例えば大学生の家では自堕落な男子学生が麻雀をやっている。これは麻雀じゃなくてもよく、ゲーム機でも、酒の瓶でも、自動車学校のパンフレットでもいい。本来描きたいものは性的なシーンであって、その麻雀はどうでもよい。どうでもよいのだが、これが麻雀をやる人間からするとおかしなシーンになっていることがある。例えば牌の数が合わない、フリテンになっている、2副露している親にゴミ手の子が危険牌を切りまくる……このときマクガフィンはノイズとなる。

「そんなん打ったら飛車タダやんけ」とツッコみたくなるような将棋を打っていることもある。この将棋もマクガフィンだ。頭脳明晰で冷静な人物であることが分かればいい。あるときは庭仕事をしている家政婦が雑草の地上部だけをブチブチ引きちぎっていたこともあった。イネ科雑草は成長点から除去しないと生えてくるだろうが。いや落ち着くのだ、この草むしりすらマクガフィンでしかないのだから。ディテールを求めるのは間違っている。

しかし先日、こう思った。こうした「AV特有の詰めの甘いマクガフィン」がマクガフィンではなくむしろ本質であったならば?つまり代替可能な副次物ではなく、むしろAVという虚構世界の姿をセックス以外から映し出す魔鏡なのではないか?

頭の中が性でいっぱいの大学生は、大学の講義などまともに受けない。そればかりか、麻雀すらまともに打つことができない。いわんや将棋をや。2手3手先を読めない人間ばかり「だからこそ」彼らは避妊をしない、そういう無茶苦茶な世界であることを下手くそな将棋によって増強しているのである。害虫対策のガの字もない破廉恥な恰好でSDGsな草むしりをするたわけに対して雇い主は常にブチギレている。このような世界では何が起きるだろうか?
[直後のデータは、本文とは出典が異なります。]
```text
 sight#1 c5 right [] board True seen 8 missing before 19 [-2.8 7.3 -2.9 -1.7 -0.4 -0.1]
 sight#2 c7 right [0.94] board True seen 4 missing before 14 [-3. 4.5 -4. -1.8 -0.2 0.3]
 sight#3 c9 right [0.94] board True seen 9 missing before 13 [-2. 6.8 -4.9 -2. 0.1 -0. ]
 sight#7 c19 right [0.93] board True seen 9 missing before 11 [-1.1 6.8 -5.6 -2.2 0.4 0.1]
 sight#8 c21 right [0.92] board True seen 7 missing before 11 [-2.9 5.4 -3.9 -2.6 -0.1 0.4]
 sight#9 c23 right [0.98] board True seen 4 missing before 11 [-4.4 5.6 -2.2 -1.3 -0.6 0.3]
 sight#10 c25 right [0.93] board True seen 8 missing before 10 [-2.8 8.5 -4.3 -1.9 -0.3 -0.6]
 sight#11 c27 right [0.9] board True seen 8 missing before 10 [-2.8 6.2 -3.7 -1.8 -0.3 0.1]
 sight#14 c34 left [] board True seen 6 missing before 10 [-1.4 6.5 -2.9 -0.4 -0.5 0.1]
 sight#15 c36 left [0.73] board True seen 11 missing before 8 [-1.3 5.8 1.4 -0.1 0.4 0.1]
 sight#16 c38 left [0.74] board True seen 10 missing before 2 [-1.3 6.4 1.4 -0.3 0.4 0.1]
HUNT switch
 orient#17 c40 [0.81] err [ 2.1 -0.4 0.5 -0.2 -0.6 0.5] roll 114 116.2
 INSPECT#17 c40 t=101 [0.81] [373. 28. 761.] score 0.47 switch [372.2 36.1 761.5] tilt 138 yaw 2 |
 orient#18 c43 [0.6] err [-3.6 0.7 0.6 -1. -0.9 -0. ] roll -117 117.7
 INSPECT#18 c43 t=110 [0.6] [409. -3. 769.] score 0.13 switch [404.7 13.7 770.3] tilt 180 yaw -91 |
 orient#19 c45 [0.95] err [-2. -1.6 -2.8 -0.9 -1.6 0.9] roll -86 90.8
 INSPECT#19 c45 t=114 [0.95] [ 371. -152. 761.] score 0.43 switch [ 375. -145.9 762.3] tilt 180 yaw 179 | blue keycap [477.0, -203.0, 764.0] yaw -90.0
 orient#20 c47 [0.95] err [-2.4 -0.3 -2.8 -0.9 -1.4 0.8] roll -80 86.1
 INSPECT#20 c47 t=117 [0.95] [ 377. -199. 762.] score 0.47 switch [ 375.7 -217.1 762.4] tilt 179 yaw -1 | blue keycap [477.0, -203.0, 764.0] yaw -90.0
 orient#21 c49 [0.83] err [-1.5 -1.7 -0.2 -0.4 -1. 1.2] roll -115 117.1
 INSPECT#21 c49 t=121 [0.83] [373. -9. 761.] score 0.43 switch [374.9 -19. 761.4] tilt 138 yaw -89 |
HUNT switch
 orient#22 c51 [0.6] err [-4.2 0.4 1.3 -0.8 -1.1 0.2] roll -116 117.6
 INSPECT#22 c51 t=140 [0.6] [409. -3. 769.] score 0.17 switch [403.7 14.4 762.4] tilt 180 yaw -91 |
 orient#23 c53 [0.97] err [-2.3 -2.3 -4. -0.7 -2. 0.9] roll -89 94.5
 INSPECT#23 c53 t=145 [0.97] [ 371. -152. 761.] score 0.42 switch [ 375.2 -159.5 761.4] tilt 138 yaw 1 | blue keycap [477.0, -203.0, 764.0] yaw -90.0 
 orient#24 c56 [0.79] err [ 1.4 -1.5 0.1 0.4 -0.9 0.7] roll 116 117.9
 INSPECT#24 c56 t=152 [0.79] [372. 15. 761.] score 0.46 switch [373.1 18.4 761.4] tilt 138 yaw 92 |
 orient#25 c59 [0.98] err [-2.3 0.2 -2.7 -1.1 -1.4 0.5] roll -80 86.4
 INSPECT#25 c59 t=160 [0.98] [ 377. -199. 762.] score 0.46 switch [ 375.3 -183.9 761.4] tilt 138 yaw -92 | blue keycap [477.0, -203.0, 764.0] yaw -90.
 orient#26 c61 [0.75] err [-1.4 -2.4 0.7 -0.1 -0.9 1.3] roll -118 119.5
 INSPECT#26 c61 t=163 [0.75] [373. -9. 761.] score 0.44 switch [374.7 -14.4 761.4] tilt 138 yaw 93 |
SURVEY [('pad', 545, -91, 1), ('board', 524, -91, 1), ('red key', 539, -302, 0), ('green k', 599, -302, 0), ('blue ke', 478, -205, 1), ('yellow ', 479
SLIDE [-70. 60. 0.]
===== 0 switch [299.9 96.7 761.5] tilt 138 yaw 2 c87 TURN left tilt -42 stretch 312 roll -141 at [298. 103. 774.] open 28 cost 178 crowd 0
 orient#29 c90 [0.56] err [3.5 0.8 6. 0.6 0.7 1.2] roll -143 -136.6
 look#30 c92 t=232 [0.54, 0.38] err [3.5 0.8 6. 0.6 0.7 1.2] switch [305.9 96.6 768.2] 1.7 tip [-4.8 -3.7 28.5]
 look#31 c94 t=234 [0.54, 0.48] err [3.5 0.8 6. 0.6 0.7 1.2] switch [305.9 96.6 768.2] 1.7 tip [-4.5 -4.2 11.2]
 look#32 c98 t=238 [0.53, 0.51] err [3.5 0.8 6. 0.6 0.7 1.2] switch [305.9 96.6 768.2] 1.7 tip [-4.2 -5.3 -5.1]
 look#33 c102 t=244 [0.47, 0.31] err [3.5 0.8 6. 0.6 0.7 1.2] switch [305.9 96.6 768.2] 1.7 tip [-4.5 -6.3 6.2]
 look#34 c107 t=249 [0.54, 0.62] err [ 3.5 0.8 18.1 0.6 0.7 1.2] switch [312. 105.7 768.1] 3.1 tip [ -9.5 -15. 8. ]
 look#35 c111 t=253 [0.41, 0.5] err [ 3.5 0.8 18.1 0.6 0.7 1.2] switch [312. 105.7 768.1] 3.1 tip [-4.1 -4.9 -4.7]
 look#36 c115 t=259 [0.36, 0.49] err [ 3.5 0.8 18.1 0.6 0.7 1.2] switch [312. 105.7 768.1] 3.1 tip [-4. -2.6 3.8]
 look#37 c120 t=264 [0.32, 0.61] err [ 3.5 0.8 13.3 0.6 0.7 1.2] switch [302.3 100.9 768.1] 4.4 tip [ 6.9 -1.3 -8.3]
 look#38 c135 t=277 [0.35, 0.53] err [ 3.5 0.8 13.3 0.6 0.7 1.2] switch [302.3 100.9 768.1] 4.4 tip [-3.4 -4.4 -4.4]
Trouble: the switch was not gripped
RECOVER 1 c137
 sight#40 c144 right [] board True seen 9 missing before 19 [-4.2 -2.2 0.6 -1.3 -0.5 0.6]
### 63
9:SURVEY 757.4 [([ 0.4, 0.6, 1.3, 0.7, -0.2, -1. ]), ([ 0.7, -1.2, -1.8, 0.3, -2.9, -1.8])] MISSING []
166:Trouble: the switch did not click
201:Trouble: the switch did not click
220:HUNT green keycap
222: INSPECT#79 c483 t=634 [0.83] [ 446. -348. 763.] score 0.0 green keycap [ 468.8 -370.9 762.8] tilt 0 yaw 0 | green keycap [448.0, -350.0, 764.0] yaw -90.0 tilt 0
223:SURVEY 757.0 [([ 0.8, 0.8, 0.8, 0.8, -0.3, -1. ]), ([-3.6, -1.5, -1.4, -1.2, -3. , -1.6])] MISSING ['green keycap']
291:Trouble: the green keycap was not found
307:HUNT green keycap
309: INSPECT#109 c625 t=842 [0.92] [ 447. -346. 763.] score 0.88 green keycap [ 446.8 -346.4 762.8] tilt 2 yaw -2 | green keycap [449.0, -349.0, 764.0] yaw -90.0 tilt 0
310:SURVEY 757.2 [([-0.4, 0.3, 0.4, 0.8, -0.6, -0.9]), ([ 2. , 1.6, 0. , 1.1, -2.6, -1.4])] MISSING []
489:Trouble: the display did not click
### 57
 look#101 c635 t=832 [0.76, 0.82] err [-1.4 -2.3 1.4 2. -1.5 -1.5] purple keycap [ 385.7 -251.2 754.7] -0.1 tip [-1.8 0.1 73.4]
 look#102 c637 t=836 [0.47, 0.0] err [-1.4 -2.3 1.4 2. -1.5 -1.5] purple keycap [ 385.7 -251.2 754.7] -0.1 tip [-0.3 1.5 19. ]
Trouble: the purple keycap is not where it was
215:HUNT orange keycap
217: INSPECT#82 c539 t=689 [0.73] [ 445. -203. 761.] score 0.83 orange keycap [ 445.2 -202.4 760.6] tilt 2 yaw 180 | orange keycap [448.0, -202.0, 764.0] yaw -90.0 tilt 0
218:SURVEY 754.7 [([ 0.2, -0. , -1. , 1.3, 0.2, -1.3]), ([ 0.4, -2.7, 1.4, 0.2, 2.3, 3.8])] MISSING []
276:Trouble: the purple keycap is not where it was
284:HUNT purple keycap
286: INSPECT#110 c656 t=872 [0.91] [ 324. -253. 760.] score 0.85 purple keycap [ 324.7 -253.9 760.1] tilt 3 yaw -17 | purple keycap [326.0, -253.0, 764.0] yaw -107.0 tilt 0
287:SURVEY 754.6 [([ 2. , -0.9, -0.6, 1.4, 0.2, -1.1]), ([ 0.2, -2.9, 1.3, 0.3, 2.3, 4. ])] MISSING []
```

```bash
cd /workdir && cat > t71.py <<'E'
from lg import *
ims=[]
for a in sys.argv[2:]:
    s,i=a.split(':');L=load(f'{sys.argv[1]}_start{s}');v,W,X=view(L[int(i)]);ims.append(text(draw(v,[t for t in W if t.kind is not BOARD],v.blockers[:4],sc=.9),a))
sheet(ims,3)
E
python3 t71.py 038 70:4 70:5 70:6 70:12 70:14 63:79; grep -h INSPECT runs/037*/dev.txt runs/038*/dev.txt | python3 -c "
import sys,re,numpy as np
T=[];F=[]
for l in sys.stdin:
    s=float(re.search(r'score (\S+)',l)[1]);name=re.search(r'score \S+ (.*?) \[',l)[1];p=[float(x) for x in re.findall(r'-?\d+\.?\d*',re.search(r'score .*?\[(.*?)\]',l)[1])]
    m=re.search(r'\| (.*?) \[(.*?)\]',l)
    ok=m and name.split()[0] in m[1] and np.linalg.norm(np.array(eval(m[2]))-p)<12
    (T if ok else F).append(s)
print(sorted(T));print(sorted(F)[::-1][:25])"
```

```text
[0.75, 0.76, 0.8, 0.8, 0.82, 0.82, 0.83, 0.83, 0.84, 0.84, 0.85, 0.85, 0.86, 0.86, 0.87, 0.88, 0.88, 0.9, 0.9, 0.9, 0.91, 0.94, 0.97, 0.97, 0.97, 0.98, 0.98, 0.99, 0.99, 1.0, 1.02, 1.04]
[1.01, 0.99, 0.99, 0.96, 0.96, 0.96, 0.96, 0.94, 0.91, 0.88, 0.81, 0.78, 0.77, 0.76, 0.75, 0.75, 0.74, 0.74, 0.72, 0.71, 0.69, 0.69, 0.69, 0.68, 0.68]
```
以前見たビデオでは、高校を連想させる教室の黒板にあきらかに周回積分が書かれていたことがあった。ネットから適当に難しそうな数式を引っ張ってきたのだろうが、高校生が周回積分なんか解くわけないだろ!という指摘は、その弾道の先に実体をもたない。むしろ「高校でいきなり周回積分を出題するとち狂った学習指導要領が執られているせいで、生徒たちはまともに授業を聞かず性行為の事だけ考えている」という真実を膜の向こうからゆるやかに分泌しているのである。これは映画『インセプション』に登場するコマのように、その世界がどのレベルで狂っているかを示す薬品となっており、マジレスは無粋を超えて的外れである。

性的なシーンを描くのが主題なので脇役がおろそかになっている、のではないのだ。ここでは本質と現象が逆転する、あるいはメリーゴーランドのように共犯的な輪舞をみせる。つまりエロ動画だから雑なのではなく、根本的にあらゆるものが雑な世界が構築されることで現象としての性行為に自然と収束しているのである。「透明人間モノを理論的に説明するために光の回折現象を改変した時空を作りました」だと作り込みがすごいという評価になるのだが、「全員がひたすらセックスするように仕向けるため全員をバカにしました」という可能性についてはなぜか考えない協定になっている。これを作り込みの甘さだとか、リアリティのなさだとか、設定の雑さだとか、ツッコミどころといった名前で嘲笑する時代から私は一抜けすることにした。